East Bay Times

Hungarian town seethes over Chinese plant

Residents worry battery factory will drain water supply and pollute region

- By Andrew Higgins

MIKEPERCS, HUNGARY >> The small-town mayor, long a loyal foot soldier for Hungary's governing party, recently committed what he described as “political suicide,” throwing himself in the path of a $7.8 billion Chinese battery factory project promoted by his dissent-intolerant prime minister, Viktor Orban.

“It is like lying in front of a steamrolle­r,” Zoltan Timar, the mayor of Mikepercs, said of his decision to side with residents opposed to the project, which his Fidesz party championed. “I just hope it won't roll over me too soon.”

The factory, which would be the biggest of its kind in Europe, is the fruit of a yearslong diplomatic and economic tilt by Orban away from the West toward countries like China and Russia. It promises to put Hungary at the center of a wrenching and, for some, highly profitable green transition, with electric cars leading the way.

But residents in Mikepercs, a Fidesz stronghold in eastern Hungary, are seething over the arrival on nearby farmland of bulldozers and dump trucks preparing the way for the Chinese plant. Many worry the project would create pollution, drain their water supply and bring an influx of Chinese and other foreign workers.

“Pocketkniv­es have opened up in everyone's pocket,” said Eniko Pasztor, a pensioner and opponent of the factory, using a Hungarian phrase used to express anger.

Two public hearings on the venture, held in the nearby city of Debrecen in January, descended into chaos amid fistfights and shouts of “traitor” directed at officials by residents anxious about their future health and property values.

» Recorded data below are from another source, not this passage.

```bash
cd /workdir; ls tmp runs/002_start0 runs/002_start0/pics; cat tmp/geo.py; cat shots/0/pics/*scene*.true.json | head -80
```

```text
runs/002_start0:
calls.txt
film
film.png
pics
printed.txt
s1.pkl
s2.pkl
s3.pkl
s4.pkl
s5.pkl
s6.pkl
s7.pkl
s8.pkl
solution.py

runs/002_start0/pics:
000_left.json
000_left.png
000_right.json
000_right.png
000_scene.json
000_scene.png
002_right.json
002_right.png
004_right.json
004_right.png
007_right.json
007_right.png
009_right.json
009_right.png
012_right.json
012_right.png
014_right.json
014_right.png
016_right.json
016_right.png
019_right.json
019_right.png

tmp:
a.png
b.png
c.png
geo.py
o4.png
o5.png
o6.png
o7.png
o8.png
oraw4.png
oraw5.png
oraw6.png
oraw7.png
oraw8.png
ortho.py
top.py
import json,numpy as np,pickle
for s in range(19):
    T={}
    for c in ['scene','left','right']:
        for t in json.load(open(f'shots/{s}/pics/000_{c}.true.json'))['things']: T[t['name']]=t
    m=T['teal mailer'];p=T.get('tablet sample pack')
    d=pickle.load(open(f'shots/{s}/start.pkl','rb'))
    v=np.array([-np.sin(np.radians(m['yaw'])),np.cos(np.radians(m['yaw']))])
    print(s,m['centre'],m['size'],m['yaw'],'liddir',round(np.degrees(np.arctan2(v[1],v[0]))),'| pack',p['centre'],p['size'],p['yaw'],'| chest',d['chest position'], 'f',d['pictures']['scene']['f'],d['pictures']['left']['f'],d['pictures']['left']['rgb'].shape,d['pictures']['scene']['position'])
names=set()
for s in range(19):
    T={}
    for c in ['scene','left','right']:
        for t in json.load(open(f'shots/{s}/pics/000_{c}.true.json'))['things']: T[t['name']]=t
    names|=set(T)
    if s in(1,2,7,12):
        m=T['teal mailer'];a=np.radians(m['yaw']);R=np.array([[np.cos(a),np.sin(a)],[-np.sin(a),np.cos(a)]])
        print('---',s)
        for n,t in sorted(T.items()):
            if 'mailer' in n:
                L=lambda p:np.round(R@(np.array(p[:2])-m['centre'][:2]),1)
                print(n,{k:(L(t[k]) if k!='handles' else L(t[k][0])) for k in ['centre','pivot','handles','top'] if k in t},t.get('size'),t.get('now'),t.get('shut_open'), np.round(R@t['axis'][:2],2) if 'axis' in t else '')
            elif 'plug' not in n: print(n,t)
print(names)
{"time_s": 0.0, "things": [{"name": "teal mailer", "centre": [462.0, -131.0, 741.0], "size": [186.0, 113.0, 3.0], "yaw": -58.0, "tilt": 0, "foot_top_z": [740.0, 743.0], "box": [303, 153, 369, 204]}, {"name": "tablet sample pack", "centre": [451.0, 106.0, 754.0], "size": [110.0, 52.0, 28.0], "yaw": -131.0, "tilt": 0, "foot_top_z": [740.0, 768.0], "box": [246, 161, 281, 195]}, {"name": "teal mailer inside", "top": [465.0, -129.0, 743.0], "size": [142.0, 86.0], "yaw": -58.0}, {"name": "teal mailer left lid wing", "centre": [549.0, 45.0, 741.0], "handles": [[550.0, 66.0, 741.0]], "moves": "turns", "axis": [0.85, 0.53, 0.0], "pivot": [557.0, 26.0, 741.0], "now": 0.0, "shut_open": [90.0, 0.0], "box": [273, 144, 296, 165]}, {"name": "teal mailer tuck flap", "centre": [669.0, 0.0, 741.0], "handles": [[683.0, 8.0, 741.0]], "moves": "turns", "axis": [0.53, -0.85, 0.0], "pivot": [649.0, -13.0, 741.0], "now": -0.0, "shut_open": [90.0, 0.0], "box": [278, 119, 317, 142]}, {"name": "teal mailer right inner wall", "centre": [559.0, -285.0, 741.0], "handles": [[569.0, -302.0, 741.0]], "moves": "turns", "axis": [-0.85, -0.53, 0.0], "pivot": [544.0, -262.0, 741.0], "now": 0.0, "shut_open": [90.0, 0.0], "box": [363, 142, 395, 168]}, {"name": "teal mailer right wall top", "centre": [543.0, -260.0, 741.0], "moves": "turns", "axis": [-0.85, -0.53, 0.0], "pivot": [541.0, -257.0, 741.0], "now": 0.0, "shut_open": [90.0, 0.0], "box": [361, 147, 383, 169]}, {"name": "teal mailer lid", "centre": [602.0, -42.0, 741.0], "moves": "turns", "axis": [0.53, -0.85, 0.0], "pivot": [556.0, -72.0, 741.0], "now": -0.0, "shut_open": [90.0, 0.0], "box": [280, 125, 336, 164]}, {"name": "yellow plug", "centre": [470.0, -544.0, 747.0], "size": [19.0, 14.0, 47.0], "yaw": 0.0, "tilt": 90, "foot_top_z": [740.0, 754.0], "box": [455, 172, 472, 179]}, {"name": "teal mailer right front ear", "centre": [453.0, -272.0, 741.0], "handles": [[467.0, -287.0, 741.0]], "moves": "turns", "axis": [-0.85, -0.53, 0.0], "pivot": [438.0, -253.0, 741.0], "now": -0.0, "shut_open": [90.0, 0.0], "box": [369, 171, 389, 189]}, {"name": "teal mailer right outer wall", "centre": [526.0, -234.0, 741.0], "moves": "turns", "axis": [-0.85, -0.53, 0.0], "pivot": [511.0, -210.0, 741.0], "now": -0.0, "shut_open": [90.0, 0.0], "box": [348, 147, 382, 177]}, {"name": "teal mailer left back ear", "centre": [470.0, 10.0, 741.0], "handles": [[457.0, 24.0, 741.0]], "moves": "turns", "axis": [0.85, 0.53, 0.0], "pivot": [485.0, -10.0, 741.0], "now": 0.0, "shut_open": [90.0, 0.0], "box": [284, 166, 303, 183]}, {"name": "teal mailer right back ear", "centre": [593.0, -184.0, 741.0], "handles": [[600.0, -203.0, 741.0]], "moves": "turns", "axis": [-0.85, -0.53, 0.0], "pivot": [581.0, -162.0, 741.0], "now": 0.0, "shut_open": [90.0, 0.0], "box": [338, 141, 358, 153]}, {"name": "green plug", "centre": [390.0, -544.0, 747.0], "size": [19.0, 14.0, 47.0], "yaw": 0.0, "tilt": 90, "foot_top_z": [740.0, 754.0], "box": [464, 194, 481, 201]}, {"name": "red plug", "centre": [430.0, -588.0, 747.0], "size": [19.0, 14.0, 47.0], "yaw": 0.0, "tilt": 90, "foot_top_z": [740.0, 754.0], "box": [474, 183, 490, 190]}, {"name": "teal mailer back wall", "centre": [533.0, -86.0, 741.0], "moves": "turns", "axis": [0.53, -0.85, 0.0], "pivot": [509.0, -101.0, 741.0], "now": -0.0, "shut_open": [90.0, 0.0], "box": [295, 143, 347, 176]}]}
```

Taman Polgar Toth, a journalist with a local news site, Debreciner, said he “had never seen anything like it — hundreds of people yelling and fighting.”

Behind the noise, however, lie two of the most consequent­ial and closely entwined issues of the day: China and climate change. Disagreeme­nt over what to do about either has thrust tiny Mikepercs (population: 5,300) into a global ruckus.

In a push to dominate new technologi­es vital to the reduction of carbon emissions, China has lavished tens of billions of dollars' worth of tax breaks and other subsidies on its electric carmakers.

It is now the world's biggest maker of batteries for electric vehicles, led by Contempora­ry Amperex Technology Ltd., or CATL, the company behind the Hungarian project.

China's dominance of the industry has raised alarm in the United States, where a recent battery factory project involving CATL in Virginia collapsed after Gov. Glenn Youngkin denounced it as a “front for the Chinese Communist Party.” In Europe, there have been warnings about the risks of dependence on Chinese battery manufactur­ers.

CATL already has a $2 billion plant in Germany that was widely welcomed, but its plans for the larger one in Hungary have left it at odds with the nearly half of the country's population that, according to a survey this week, wants new battery plants banned.

Orban's courtship of China and its investors is part of Hungary's “Eastern Opening,” a policy he announced in 2010 in an abrupt turn away from his previous role championin­g democracy, human rights and Tibet's exiled spiritual leader, the Dalai Lama.

The shift has delighted Beijing. On a visit last month to Budapest, the Hungarian capital, China's senior foreign policy official, Wang Yi, praised Hungary for its “China-friendly policy.”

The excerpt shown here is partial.